Mahamat Saleh Haroun a de quoi être fier et optimiste. En 13 années, c’est la première fois qu’un film originaire d’Afrique sub-saharienne était sélectionné en compétition officielle à Cannes. De même, depuis 1975 où la Palme d’or fut décernée au film algérien Chronique des années de braise de Mohammed Lakhdar-Hamina, c’est la première fois qu’un film africain figure de nouveau dans le palmarès de Cannes. C’est dire la place qu’occupe le cinéma africain dans le monde. J’ai l’impression de ramener mon pays, peut-être le continent sur la scène parce que ça fait très longtemps que ce continent est dans l’invisibilité. Je prends cette distinction comme une invitation à faire partie de cette famille du cinéma. Le cinéaste tchadien de rappeler, je viens d’un pays où il n’existe pas grand-chose. Dans ce contexte désertique, j’ai appris une chose: il faut faire les films comme les petits plats mijotés qu’on prépare aux gens qu’on aime a-t-il déclaré avant de recevoir une salve d’applaudissement. Avec ce film, Mahamat Saleh a voulu ramener l’Afrique dans l’humanité. Il me semble que souvent, on lui a refusé cela a-t-il lancé à la presse internationale réunie à Cannes. On me dit que mes films sont universels, mais je suis un homme donc je suis porteur d’universel. Cela ne devrait étonner personne, que je fasse un film universel!

Dans un Tchad en pleine guerre civile, Un Homme qui crie raconte l’histoire d’un père privé de son emploi de maître-nageur par son fils. Adam, la soixantaine, ancien champion de natation est maître nageur de la piscine d’un hôtel de luxe à N’Djamena. Lors du rachat de l’hôtel par des repreneurs chinois, il doit laisser la place à son fils Abdel. Il vit très mal cette situation qu’il considère comme une déchéance sociale. Le pays est en proie à la guerre civile et les rebelles armés menacent le pouvoir. Le gouvernement, en réaction, fait appel à la population pour un « effort de guerre » exigeant d’eux argent ou enfant en âge de combattre les assaillants. Adam est ainsi harcelé par son chef de Quartier pour sa contribution.
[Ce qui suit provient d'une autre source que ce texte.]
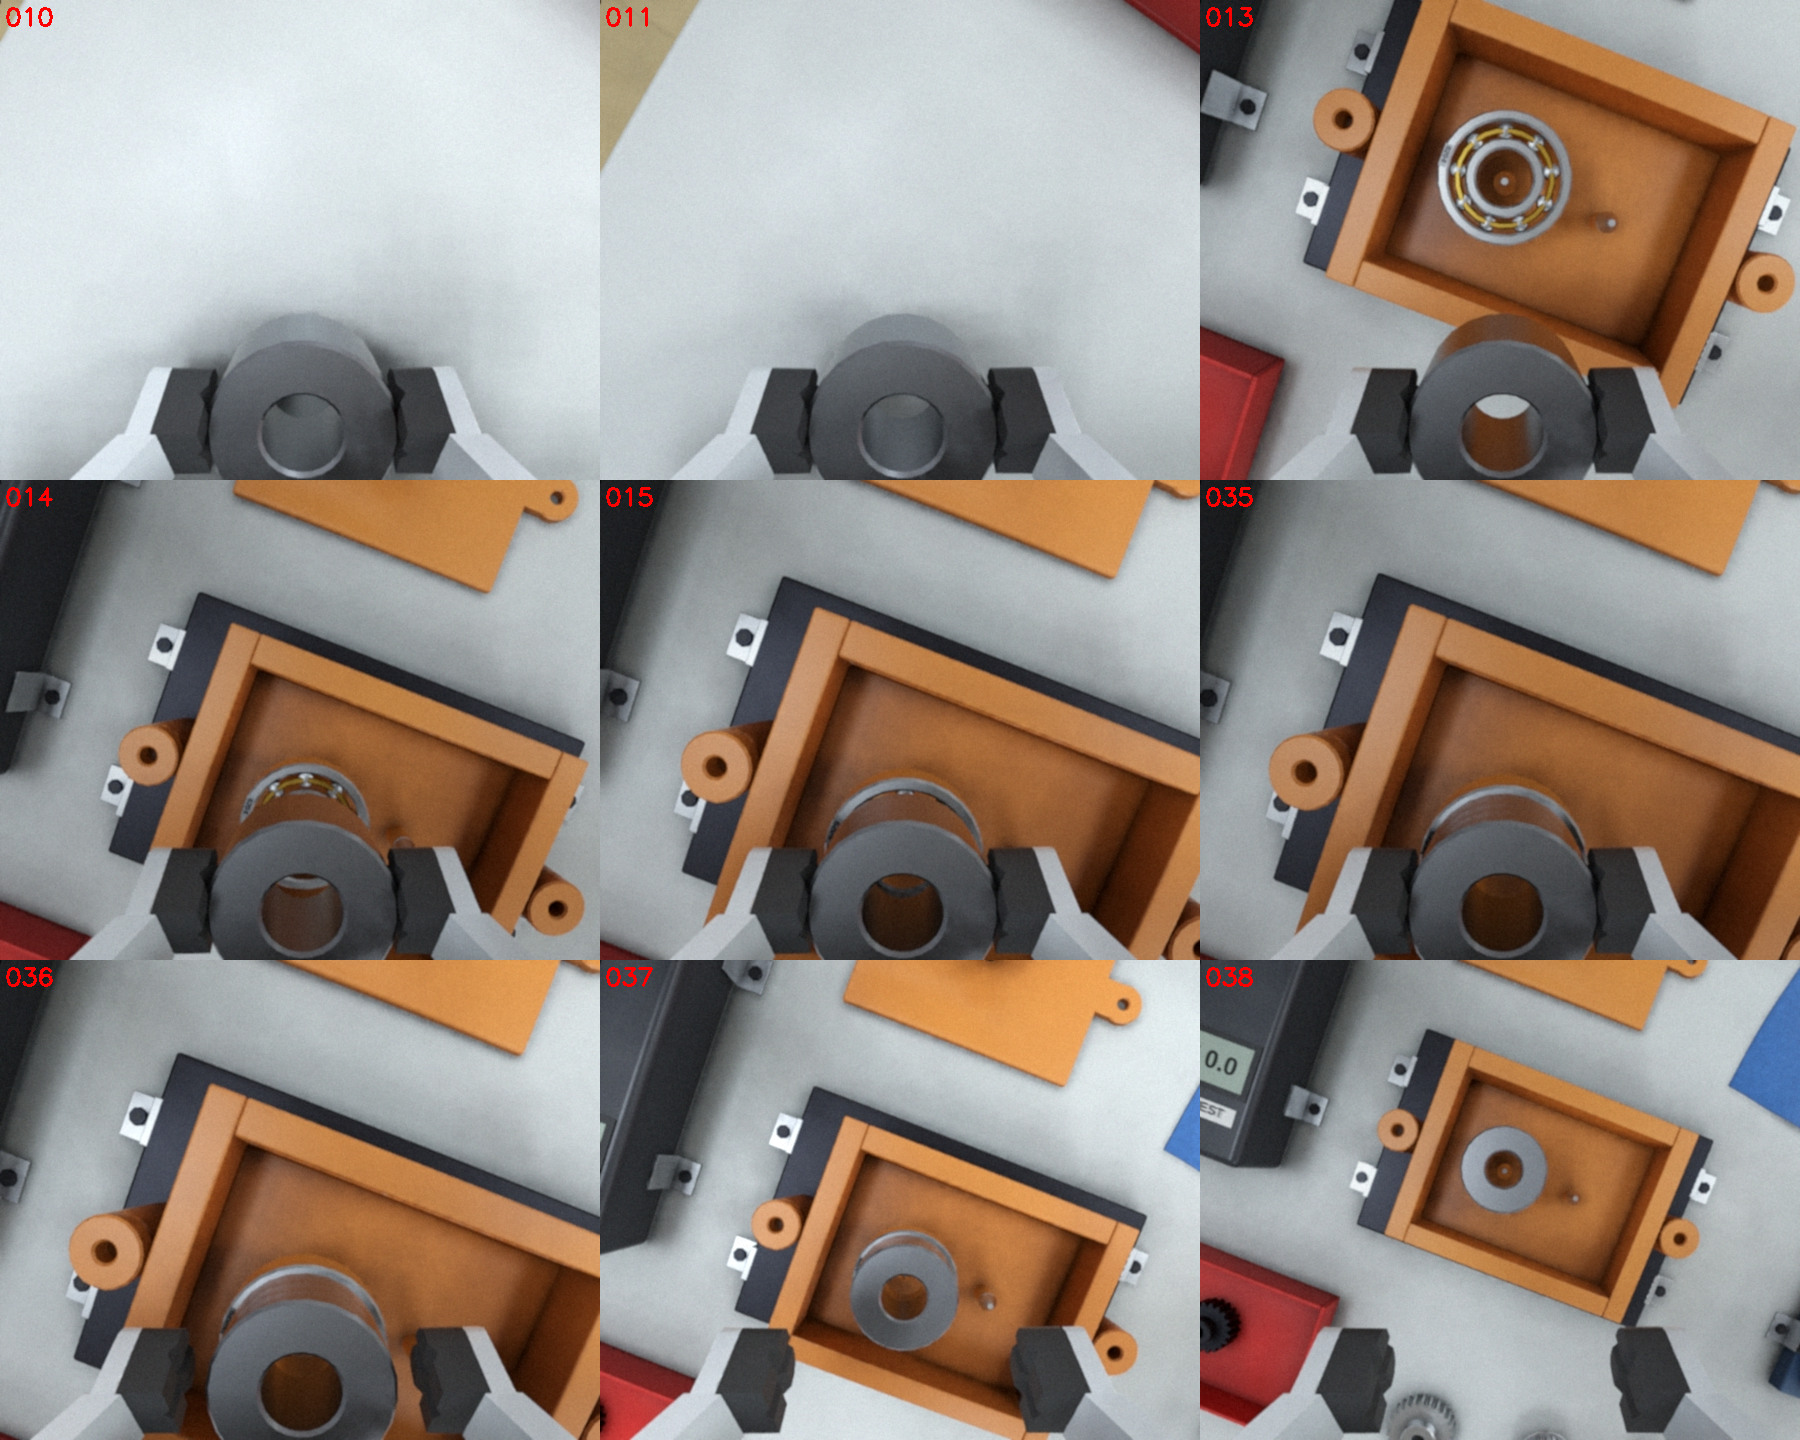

Mais Adam n’a pas d’argent, il n’a que son fils. Le jury du festival a salué «l’universalité» de l’ uvre de Mahamat-Saleh Haroun, a souligné le compositeur Alexandre Desplat.

A 49 ans, Mahamat Saleh a réalisé plusieurs autres fictions. Un homme qui crie est le quatrième long métrage. En 1999, son premier film, Bye bye Africa est sélectionné à la Mostra de Venise et obtient le prix du meilleur premier film. Suivent ensuite Abouna (notre père) (Quinzaine des réalisateurs 2002), et Daratt, Prix spécial du jury à Venise en 2006 et l’Etalon de bronze au Festival panafricain de Ouagadougou (Fespaco).